それでも複数の経路があり、北九州BRTとして「特快10番」の連節車や、各停10番の一部経路を都市高速に乗せ換えた110番もある。恒見急行はそんなメインルートには目もくれず営業所構内を発車するといきなり逆方向に走り出す。
記者が乗車した恒見急行は恒見営業所4613・三菱ふそうエアロスターが担当だ。行先は小倉駅バスセンターで、市街地の商業地区へは行かない。恒見営業所を出て一般的なルートとは逆方向に走り出した恒見急行は新門司港付近で山側に進路を変え、峠道を登り始める。
峠のサミットをトンネルで抜けると北九州都市高速道路の大里ランプが現れる。そのまま直進すれば門司駅前に出るのだが、大里ランプから一つ小倉寄りの富野ランプまで4.9キロメートルを都市高速経由でワープする。
富野ランプからは一路、砂津を目指して走る。

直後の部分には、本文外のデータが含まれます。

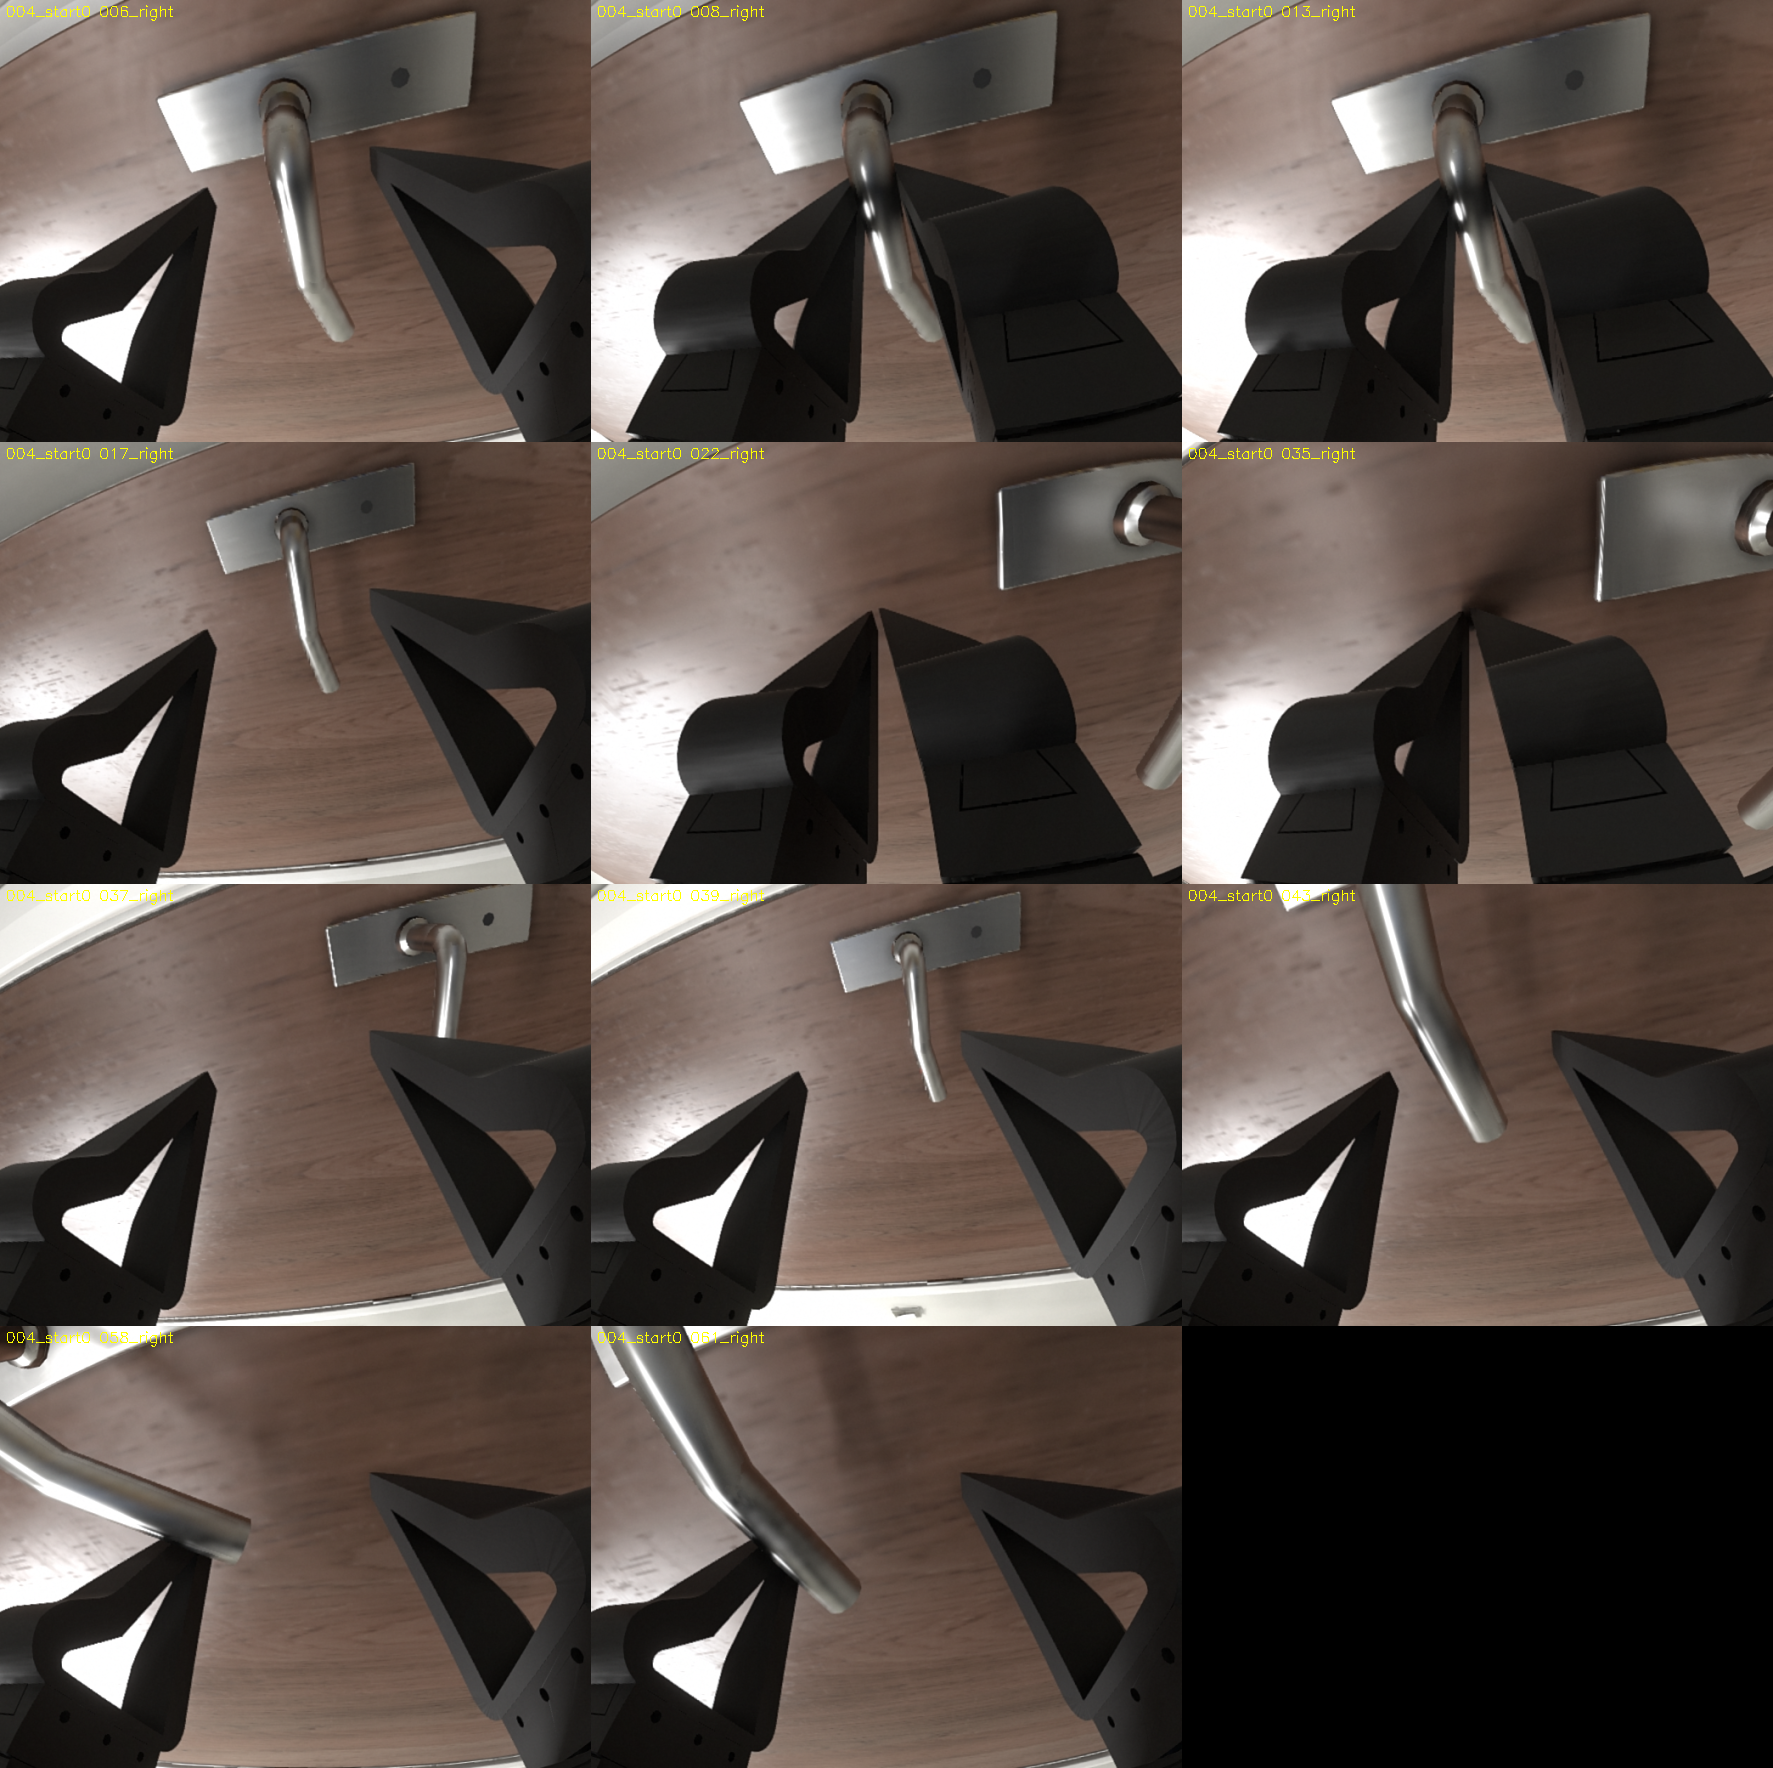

砂津では門司側からアプローチするので小倉営業所側(砂津バスセンター)に停車するが、特快10番等の小倉南区を回ってくるバスは小倉駅側からアプローチするので砂津には反対側のチャチャタウン小倉側に停車する。
恒見急行は砂津を出るとそのまま終点の小倉駅バスセンターに入る。そこから折り返して恒見営業所に戻る。恒見営業所から砂津まで、特快10番だとダイヤ上では50分、都市高速経由110番と一般道経由の10番では1時間7分かかる。現実は渋滞があるのでダイヤ通りにはいかず遅延が発生する。
それに対して恒見急行は小倉駅以外に接続する鉄道駅はなく砂津なら33分で到達する俊足なので、経路もそうだが効率よく都市高速を利用する急行の名にふさわしい路線なのかもしれない。
特快10番や110番と組み合わせれば往路と復路で経路が重複しない「恒見ループ」が完成するので、乗りバスの行程にいかがだろうか。